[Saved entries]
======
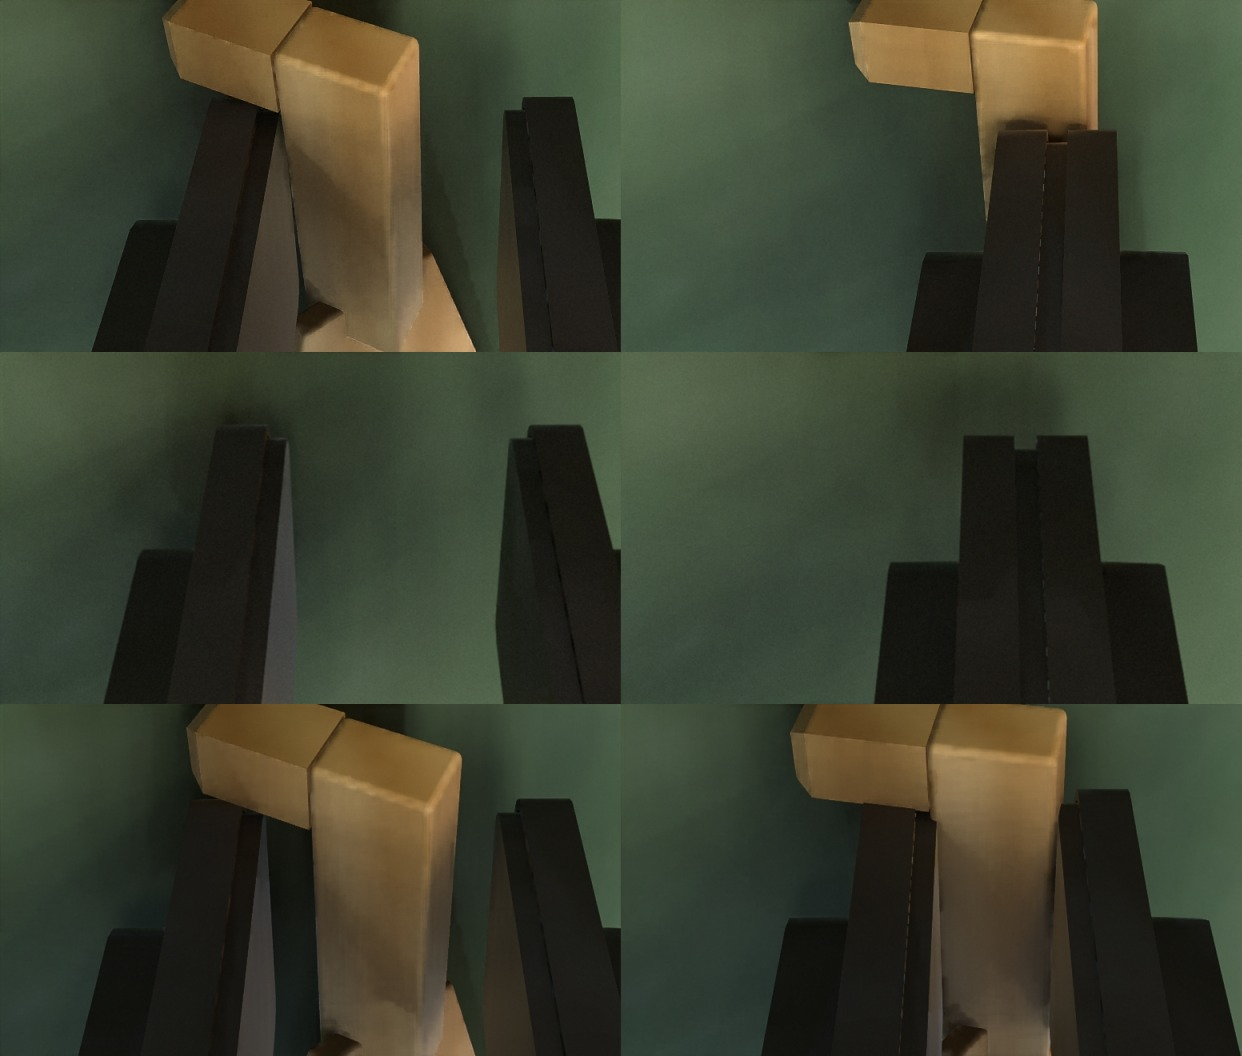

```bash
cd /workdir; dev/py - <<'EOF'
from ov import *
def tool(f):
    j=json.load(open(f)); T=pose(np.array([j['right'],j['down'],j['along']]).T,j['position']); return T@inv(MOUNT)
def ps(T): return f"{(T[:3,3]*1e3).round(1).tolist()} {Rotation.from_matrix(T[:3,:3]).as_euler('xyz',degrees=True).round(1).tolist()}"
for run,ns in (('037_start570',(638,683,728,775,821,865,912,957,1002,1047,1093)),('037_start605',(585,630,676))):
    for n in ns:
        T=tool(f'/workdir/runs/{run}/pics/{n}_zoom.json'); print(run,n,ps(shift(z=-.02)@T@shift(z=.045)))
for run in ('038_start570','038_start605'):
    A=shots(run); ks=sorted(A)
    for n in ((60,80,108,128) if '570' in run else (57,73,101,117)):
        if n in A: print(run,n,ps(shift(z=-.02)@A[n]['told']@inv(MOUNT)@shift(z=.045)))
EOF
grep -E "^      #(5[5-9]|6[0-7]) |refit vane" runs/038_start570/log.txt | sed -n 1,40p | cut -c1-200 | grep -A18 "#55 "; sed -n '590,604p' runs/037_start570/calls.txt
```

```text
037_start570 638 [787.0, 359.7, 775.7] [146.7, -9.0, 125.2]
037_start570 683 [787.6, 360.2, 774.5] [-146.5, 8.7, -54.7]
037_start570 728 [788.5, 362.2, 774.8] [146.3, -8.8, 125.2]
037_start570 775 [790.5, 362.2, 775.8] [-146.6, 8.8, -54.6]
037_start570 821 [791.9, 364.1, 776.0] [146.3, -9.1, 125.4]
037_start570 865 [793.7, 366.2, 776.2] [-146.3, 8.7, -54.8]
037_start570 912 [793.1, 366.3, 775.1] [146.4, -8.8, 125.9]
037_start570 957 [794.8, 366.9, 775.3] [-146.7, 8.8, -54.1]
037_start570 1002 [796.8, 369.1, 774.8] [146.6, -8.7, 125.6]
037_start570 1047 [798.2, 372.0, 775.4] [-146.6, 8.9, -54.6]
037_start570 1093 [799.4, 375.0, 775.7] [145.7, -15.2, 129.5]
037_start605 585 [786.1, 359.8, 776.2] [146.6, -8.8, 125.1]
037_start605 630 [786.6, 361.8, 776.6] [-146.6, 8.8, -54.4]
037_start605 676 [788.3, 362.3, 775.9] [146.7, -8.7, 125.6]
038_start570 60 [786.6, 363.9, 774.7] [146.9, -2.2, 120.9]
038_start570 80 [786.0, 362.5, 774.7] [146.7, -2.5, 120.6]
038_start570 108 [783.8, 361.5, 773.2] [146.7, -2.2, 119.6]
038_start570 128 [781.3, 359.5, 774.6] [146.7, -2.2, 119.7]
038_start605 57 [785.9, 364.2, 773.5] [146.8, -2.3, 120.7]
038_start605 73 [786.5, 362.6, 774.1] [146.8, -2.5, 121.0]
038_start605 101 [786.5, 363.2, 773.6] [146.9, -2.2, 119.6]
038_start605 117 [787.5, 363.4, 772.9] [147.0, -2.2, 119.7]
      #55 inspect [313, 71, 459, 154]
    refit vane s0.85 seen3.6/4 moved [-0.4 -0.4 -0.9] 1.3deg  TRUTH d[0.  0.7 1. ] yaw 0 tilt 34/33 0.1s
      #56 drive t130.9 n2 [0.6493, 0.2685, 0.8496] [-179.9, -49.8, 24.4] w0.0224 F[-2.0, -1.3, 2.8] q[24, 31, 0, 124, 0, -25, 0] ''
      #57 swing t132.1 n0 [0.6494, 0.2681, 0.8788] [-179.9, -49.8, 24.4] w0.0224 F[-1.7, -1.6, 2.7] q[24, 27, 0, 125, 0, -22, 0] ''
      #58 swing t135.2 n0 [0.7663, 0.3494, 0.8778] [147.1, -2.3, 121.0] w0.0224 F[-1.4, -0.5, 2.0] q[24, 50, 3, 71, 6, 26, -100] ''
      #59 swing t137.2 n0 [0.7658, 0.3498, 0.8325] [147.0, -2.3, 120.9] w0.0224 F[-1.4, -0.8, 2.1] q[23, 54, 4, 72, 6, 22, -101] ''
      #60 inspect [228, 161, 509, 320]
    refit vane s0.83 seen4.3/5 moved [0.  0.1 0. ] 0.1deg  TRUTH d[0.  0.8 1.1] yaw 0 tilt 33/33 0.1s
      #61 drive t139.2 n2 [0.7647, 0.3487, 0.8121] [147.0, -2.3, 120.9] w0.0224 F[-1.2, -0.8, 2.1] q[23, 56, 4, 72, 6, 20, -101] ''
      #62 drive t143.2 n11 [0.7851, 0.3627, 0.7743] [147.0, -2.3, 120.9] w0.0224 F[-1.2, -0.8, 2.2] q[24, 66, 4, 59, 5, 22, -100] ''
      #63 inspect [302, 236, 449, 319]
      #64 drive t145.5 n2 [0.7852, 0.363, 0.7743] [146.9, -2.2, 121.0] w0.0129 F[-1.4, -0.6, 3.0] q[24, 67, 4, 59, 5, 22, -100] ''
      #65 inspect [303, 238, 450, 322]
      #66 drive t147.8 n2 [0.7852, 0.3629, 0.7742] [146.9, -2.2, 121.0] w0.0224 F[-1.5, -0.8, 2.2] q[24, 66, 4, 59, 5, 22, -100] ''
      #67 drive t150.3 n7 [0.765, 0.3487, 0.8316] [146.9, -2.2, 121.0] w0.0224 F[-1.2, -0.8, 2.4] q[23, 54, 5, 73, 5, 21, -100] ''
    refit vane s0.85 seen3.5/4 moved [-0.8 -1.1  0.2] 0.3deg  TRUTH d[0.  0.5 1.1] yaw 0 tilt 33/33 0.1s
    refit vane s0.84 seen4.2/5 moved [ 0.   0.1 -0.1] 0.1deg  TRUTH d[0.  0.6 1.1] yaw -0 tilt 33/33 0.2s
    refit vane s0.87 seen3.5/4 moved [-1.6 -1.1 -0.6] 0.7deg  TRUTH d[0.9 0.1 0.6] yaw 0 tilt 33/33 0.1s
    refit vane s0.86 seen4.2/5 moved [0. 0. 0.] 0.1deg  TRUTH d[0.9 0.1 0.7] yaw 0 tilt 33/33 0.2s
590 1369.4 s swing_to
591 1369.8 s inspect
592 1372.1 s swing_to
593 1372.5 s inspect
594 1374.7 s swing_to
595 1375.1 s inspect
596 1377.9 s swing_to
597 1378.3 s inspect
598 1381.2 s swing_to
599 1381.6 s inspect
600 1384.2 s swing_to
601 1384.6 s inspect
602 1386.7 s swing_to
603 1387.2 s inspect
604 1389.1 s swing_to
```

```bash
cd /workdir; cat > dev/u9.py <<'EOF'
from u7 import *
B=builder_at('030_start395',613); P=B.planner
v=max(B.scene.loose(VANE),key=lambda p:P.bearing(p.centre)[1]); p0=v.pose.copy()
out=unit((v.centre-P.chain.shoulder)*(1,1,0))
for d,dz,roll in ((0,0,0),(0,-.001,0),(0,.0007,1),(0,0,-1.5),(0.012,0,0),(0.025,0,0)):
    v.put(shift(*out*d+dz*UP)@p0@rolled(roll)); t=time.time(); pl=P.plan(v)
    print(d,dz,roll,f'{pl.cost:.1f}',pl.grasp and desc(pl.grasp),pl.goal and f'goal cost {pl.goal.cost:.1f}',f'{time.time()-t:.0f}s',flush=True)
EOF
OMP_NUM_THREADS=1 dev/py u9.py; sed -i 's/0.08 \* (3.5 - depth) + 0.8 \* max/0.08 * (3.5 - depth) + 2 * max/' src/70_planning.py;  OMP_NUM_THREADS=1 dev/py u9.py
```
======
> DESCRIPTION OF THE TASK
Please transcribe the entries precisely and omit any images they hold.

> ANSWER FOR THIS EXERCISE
```bash
cd /workdir; dev/py - <<'EOF'
from ov import *
def tool(f):
    j=json.load(open(f)); T=pose(np.array([j['right'],j['down'],j['along']]).T,j['position']); return T@inv(MOUNT)
def ps(T): return f"{(T[:3,3]*1e3).round(1).tolist()} {Rotation.from_matrix(T[:3,:3]).as_euler('xyz',degrees=True).round(1).tolist()}"
for run,ns in (('037_start570',(638,683,728,775,821,865,912,957,1002,1047,1093)),('037_start605',(585,630,676))):
    for n in ns:
        T=tool(f'/workdir/runs/{run}/pics/{n}_zoom.json'); print(run,n,ps(shift(z=-.02)@T@shift(z=.045)))
for run in ('038_start570','038_start605'):
    A=shots(run); ks=sorted(A)
    for n in ((60,80,108,128) if '570' in run else (57,73,101,117)):
        if n in A: print(run,n,ps(shift(z=-.02)@A[n]['told']@inv(MOUNT)@shift(z=.045)))
EOF
grep -E "^      #(5[5-9]|6[0-7]) |refit vane" runs/038_start570/log.txt | sed -n 1,40p | cut -c1-200 | grep -A18 "#55 "; sed -n '590,604p' runs/037_start570/calls.txt
```

```text
037_start570 638 [787.0, 359.7, 775.7] [146.7, -9.0, 125.2]
037_start570 683 [787.6, 360.2, 774.5] [-146.5, 8.7, -54.7]
037_start570 728 [788.5, 362.2, 774.8] [146.3, -8.8, 125.2]
037_start570 775 [790.5, 362.2, 775.8] [-146.6, 8.8, -54.6]
037_start570 821 [791.9, 364.1, 776.0] [146.3, -9.1, 125.4]
037_start570 865 [793.7, 366.2, 776.2] [-146.3, 8.7, -54.8]
037_start570 912 [793.1, 366.3, 775.1] [146.4, -8.8, 125.9]
037_start570 957 [794.8, 366.9, 775.3] [-146.7, 8.8, -54.1]
037_start570 1002 [796.8, 369.1, 774.8] [146.6, -8.7, 125.6]
037_start570 1047 [798.2, 372.0, 775.4] [-146.6, 8.9, -54.6]
037_start570 1093 [799.4, 375.0, 775.7] [145.7, -15.2, 129.5]
037_start605 585 [786.1, 359.8, 776.2] [146.6, -8.8, 125.1]
037_start605 630 [786.6, 361.8, 776.6] [-146.6, 8.8, -54.4]
037_start605 676 [788.3, 362.3, 775.9] [146.7, -8.7, 125.6]
038_start570 60 [786.6, 363.9, 774.7] [146.9, -2.2, 120.9]
038_start570 80 [786.0, 362.5, 774.7] [146.7, -2.5, 120.6]
038_start570 108 [783.8, 361.5, 773.2] [146.7, -2.2, 119.6]
038_start570 128 [781.3, 359.5, 774.6] [146.7, -2.2, 119.7]
038_start605 57 [785.9, 364.2, 773.5] [146.8, -2.3, 120.7]
038_start605 73 [786.5, 362.6, 774.1] [146.8, -2.5, 121.0]
038_start605 101 [786.5, 363.2, 773.6] [146.9, -2.2, 119.6]
038_start605 117 [787.5, 363.4, 772.9] [147.0, -2.2, 119.7]
      #55 inspect [313, 71, 459, 154]
    refit vane s0.85 seen3.6/4 moved [-0.4 -0.4 -0.9] 1.3deg  TRUTH d[0.  0.7 1. ] yaw 0 tilt 34/33 0.1s
      #56 drive t130.9 n2 [0.6493, 0.2685, 0.8496] [-179.9, -49.8, 24.4] w0.0224 F[-2.0, -1.3, 2.8] q[24, 31, 0, 124, 0, -25, 0] ''
      #57 swing t132.1 n0 [0.6494, 0.2681, 0.8788] [-179.9, -49.8, 24.4] w0.0224 F[-1.7, -1.6, 2.7] q[24, 27, 0, 125, 0, -22, 0] ''
      #58 swing t135.2 n0 [0.7663, 0.3494, 0.8778] [147.1, -2.3, 121.0] w0.0224 F[-1.4, -0.5, 2.0] q[24, 50, 3, 71, 6, 26, -100] ''
      #59 swing t137.2 n0 [0.7658, 0.3498, 0.8325] [147.0, -2.3, 120.9] w0.0224 F[-1.4, -0.8, 2.1] q[23, 54, 4, 72, 6, 22, -101] ''
      #60 inspect [228, 161, 509, 320]
    refit vane s0.83 seen4.3/5 moved [0.  0.1 0. ] 0.1deg  TRUTH d[0.  0.8 1.1] yaw 0 tilt 33/33 0.1s
      #61 drive t139.2 n2 [0.7647, 0.3487, 0.8121] [147.0, -2.3, 120.9] w0.0224 F[-1.2, -0.8, 2.1] q[23, 56, 4, 72, 6, 20, -101] ''
      #62 drive t143.2 n11 [0.7851, 0.3627, 0.7743] [147.0, -2.3, 120.9] w0.0224 F[-1.2, -0.8, 2.2] q[24, 66, 4, 59, 5, 22, -100] ''
      #63 inspect [302, 236, 449, 319]
      #64 drive t145.5 n2 [0.7852, 0.363, 0.7743] [146.9, -2.2, 121.0] w0.0129 F[-1.4, -0.6, 3.0] q[24, 67, 4, 59, 5, 22, -100] ''
      #65 inspect [303, 238, 450, 322]
      #66 drive t147.8 n2 [0.7852, 0.3629, 0.7742] [146.9, -2.2, 121.0] w0.0224 F[-1.5, -0.8, 2.2] q[24, 66, 4, 59, 5, 22, -100] ''
      #67 drive t150.3 n7 [0.765, 0.3487, 0.8316] [146.9, -2.2, 121.0] w0.0224 F[-1.2, -0.8, 2.4] q[23, 54, 5, 73, 5, 21, -100] ''
    refit vane s0.85 seen3.5/4 moved [-0.8 -1.1  0.2] 0.3deg  TRUTH d[0.  0.5 1.1] yaw 0 tilt 33/33 0.1s
    refit vane s0.84 seen4.2/5 moved [ 0.   0.1 -0.1] 0.1deg  TRUTH d[0.  0.6 1.1] yaw -0 tilt 33/33 0.2s
    refit vane s0.87 seen3.5/4 moved [-1.6 -1.1 -0.6] 0.7deg  TRUTH d[0.9 0.1 0.6] yaw 0 tilt 33/33 0.1s
    refit vane s0.86 seen4.2/5 moved [0. 0. 0.] 0.1deg  TRUTH d[0.9 0.1 0.7] yaw 0 tilt 33/33 0.2s
590 1369.4 s swing_to
591 1369.8 s inspect
592 1372.1 s swing_to
593 1372.5 s inspect
594 1374.7 s swing_to
595 1375.1 s inspect
596 1377.9 s swing_to
597 1378.3 s inspect
598 1381.2 s swing_to
599 1381.6 s inspect
600 1384.2 s swing_to
601 1384.6 s inspect
602 1386.7 s swing_to
603 1387.2 s inspect
604 1389.1 s swing_to
```

```bash
cd /workdir; cat > dev/u9.py <<'EOF'
from u7 import *
B=builder_at('030_start395',613); P=B.planner
v=max(B.scene.loose(VANE),key=lambda p:P.bearing(p.centre)[1]); p0=v.pose.copy()
out=unit((v.centre-P.chain.shoulder)*(1,1,0))
for d,dz,roll in ((0,0,0),(0,-.001,0),(0,.0007,1),(0,0,-1.5),(0.012,0,0),(0.025,0,0)):
    v.put(shift(*out*d+dz*UP)@p0@rolled(roll)); t=time.time(); pl=P.plan(v)
    print(d,dz,roll,f'{pl.cost:.1f}',pl.grasp and desc(pl.grasp),pl.goal and f'goal cost {pl.goal.cost:.1f}',f'{time.time()-t:.0f}s',flush=True)
EOF
OMP_NUM_THREADS=1 dev/py u9.py; sed -i 's/0.08 \* (3.5 - depth) + 0.8 \* max/0.08 * (3.5 - depth) + 2 * max/' src/70_planning.py;  OMP_NUM_THREADS=1 dev/py u9.py
```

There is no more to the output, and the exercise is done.